I have to believe in something. A year ago I found my calling. I'm still working towards it, and still worried about becoming homeless each month, but I have a goal. It's given me more hope than anything else.
The biggest act of rebellion is hope. Hope of a better future. Hope we can actually have big dreams. Hope that we DESERVE to thrive in our lives.
Because as Americans, if we are anything, it's tenacious as fuck.
I turned 56 the first time dump was elected. I'm 65 now. Retirement gets fartger and farther away. At my husband's birthday party tonight the family who didn't vote for dump, gathered. We committed to each other and the 4 grandkids sitting at the table. We have another granddaughter due in April. Im terrified. My single 32 year old daughter survived 4 years of brain surgeries to control her epilepsy. Her hopelessness has been debilitating. I have no suggestions but I'll tell you what I tell my daughter, "please stay. Don't leave us." Personally I'm going to study mesoamerican culture and art. I'm listening to Spanish TV and keeping my Spanish strong. If you say where you live perhaps some of the people can get together. Sending you hugs.

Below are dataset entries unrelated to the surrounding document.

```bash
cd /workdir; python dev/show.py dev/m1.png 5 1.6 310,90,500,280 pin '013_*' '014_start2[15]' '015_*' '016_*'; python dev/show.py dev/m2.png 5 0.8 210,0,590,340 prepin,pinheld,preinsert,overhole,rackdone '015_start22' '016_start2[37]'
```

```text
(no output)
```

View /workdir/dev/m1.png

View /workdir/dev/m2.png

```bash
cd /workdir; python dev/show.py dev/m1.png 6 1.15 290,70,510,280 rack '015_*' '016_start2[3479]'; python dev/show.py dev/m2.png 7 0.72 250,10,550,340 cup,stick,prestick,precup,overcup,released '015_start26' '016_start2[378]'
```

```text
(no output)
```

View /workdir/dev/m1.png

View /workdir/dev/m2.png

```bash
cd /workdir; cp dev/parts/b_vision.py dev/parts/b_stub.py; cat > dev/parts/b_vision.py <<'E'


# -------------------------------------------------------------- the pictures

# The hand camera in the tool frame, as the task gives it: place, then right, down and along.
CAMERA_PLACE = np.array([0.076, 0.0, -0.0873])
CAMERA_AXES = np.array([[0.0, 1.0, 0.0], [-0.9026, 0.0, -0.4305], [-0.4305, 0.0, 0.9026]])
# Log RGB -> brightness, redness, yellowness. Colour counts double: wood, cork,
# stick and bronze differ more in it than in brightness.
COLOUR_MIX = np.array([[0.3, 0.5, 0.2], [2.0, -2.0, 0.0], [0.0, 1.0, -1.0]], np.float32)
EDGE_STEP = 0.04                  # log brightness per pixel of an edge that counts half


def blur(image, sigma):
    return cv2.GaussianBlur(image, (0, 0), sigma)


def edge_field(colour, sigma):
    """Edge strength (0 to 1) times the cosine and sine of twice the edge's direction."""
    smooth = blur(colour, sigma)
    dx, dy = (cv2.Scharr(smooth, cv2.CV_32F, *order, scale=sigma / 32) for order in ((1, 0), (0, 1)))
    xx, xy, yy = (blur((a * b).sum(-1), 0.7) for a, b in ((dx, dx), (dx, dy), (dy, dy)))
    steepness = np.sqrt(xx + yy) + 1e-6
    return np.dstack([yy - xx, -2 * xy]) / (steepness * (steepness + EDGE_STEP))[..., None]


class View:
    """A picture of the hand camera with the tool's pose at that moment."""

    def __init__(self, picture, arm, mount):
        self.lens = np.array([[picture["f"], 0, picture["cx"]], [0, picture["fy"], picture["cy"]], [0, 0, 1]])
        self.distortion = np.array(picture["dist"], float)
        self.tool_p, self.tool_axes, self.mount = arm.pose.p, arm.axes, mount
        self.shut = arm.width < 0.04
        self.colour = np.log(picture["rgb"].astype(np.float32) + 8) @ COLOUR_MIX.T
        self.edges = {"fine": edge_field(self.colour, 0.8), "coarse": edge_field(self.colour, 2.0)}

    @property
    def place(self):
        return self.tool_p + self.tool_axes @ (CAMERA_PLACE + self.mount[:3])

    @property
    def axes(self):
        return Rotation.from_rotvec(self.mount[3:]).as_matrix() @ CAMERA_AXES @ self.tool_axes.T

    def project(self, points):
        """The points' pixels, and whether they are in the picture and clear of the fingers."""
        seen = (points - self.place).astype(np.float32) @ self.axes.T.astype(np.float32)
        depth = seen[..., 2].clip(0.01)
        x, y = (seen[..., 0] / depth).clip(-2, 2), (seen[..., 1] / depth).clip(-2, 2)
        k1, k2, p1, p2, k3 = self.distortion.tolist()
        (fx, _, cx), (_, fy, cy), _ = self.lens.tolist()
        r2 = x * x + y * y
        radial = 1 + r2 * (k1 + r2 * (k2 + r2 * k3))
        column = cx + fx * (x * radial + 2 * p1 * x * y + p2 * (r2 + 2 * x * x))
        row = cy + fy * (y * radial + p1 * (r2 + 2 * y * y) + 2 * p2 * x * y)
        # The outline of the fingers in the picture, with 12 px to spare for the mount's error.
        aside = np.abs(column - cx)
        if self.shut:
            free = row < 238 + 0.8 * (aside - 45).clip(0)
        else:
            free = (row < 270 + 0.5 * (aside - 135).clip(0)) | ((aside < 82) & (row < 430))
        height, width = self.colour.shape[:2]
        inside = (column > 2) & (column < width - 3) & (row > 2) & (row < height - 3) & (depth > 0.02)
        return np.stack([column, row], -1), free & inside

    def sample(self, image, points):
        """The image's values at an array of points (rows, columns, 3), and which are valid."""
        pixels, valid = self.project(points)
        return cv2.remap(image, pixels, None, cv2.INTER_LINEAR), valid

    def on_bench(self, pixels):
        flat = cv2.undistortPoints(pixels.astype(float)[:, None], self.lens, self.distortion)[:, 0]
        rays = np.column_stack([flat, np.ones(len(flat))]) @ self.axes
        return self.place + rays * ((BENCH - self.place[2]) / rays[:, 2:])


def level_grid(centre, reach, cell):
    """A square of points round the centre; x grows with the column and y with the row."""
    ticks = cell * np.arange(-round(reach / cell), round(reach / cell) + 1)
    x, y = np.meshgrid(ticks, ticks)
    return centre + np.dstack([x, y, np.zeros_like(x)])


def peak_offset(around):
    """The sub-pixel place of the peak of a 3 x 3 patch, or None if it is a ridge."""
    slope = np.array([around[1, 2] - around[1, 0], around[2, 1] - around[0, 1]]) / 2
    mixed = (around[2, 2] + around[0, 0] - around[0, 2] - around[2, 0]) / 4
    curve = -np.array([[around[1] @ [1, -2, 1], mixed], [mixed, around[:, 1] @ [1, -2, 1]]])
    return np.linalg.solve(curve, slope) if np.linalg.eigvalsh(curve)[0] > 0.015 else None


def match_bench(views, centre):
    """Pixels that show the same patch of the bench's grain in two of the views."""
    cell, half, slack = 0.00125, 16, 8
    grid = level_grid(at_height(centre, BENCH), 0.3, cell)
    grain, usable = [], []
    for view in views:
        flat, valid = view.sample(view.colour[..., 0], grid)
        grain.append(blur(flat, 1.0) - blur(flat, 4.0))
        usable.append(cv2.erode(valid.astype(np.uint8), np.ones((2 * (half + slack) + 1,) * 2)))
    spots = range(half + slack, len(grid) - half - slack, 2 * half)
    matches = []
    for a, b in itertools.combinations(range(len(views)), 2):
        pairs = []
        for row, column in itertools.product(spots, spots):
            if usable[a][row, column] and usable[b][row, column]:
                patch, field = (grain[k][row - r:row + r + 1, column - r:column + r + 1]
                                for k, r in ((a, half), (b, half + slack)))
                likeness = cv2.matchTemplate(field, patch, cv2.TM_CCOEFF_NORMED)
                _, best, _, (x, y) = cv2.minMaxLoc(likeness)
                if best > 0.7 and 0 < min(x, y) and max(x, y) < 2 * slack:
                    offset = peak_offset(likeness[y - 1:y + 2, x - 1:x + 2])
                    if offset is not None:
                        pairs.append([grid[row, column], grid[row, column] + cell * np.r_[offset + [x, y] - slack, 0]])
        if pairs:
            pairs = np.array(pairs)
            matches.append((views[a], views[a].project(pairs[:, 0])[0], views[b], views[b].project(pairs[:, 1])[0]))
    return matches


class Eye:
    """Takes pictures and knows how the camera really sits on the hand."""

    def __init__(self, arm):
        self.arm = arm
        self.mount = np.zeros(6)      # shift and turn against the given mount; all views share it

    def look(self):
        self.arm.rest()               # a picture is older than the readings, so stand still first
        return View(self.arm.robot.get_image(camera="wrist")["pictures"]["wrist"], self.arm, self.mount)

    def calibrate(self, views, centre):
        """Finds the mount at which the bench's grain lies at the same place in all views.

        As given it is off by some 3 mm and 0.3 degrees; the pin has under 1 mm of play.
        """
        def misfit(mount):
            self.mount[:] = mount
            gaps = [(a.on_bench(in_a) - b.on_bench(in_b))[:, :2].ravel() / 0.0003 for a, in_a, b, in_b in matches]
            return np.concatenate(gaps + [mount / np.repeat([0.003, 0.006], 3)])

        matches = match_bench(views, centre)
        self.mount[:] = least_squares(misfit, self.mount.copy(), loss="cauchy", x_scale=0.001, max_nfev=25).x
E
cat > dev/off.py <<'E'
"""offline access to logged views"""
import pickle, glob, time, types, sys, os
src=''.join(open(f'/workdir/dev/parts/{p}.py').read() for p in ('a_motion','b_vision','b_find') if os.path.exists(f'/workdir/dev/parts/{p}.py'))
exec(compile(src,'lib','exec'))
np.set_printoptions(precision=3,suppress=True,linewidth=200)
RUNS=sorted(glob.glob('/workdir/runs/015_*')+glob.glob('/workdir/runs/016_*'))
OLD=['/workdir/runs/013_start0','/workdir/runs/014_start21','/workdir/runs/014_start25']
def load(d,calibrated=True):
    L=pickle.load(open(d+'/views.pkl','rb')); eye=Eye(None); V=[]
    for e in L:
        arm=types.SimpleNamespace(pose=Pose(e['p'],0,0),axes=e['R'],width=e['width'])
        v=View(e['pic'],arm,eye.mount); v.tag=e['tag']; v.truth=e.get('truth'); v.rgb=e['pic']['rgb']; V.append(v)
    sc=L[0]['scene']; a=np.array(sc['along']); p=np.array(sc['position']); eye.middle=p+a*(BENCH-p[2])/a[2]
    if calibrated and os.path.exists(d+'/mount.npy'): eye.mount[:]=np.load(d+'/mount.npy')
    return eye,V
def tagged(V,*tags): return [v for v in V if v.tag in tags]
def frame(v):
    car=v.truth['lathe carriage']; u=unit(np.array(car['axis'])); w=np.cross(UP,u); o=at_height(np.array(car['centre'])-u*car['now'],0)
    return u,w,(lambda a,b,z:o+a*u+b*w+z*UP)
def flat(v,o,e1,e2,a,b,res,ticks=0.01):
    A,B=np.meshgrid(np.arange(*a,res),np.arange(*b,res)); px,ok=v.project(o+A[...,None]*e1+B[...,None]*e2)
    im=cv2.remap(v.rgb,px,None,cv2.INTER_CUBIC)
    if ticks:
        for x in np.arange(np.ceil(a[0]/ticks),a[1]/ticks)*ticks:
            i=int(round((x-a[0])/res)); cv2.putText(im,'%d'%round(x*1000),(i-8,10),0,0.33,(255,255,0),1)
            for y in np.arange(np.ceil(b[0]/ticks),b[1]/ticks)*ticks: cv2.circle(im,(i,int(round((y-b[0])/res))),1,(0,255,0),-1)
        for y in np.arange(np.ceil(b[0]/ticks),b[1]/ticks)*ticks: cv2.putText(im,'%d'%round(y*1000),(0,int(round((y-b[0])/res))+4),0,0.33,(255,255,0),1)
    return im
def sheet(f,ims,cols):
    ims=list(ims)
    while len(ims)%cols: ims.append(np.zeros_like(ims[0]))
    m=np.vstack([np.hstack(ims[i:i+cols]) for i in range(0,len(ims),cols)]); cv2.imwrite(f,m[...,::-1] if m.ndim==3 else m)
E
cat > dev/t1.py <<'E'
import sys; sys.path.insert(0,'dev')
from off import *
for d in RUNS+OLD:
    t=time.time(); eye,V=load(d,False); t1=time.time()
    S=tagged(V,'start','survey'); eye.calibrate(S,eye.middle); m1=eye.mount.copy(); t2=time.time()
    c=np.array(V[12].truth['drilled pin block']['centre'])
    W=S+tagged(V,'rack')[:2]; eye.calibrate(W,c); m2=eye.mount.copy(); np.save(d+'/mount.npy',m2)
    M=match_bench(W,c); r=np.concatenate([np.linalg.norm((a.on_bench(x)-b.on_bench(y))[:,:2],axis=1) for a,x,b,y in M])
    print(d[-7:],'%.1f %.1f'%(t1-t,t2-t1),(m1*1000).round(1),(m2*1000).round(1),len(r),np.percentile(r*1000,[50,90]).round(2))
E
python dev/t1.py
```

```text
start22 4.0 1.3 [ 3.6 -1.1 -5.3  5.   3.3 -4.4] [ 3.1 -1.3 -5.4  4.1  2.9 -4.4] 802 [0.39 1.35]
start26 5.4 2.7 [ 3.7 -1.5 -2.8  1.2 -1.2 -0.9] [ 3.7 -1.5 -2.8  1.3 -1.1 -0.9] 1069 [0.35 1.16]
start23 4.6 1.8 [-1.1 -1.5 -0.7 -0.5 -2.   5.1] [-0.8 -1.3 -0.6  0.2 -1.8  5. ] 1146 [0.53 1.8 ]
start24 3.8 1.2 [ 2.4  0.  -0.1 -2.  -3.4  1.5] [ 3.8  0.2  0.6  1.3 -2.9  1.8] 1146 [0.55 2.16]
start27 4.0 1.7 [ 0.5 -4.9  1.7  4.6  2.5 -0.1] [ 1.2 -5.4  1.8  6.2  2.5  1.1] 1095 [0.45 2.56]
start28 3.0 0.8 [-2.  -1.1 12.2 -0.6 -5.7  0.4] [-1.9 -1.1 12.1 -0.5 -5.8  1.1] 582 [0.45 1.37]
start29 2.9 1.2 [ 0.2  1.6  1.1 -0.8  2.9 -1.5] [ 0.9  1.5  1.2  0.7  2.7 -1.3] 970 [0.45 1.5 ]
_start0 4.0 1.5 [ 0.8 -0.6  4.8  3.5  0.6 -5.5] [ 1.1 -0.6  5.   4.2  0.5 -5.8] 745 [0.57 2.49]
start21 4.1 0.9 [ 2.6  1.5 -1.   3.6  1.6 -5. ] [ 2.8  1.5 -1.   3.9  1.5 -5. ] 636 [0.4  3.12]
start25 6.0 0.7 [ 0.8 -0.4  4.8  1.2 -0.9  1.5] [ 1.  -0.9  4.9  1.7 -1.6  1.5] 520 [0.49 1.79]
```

Okay fartger should be a word
I feel as you feel, I wish at times I could simply ignore the ugliness I see every day, from what I'm reading here, a lot of good people, really don't see what's coming, I have drawn a few conclusions, your right, I feel as though there's nothing to look forward to, such an odd feeling,
I have decided to employ the phrase: "Start where you are. Use what you have. Do what you can." I can't stop JBEMMZ from robbing the country, but I can journal for the future archives' sake (on paper), and volunteer at a food bank. Drill down extra extra hard... It's fair to lose hope in the country, but not your fellow humans... Or that's what I keep telling myself! Harder to feel it all the time
As a 75 yr old, I see no hope fore the rest of my life. It will take decades for any type of turnaround. However I really worry about the world in general. Not a glimmer.
Hi Linda... I wish so much that I could offer some words of comfort, you know? Like, some kinda solution or way forward... I'm just coming up short. What I can say for sure is, you're not alone in your worries. Not alone at all.
I definitely do and so grateful. Thank you, Brie!
With all due respect, I feel you. But we need to buckle up.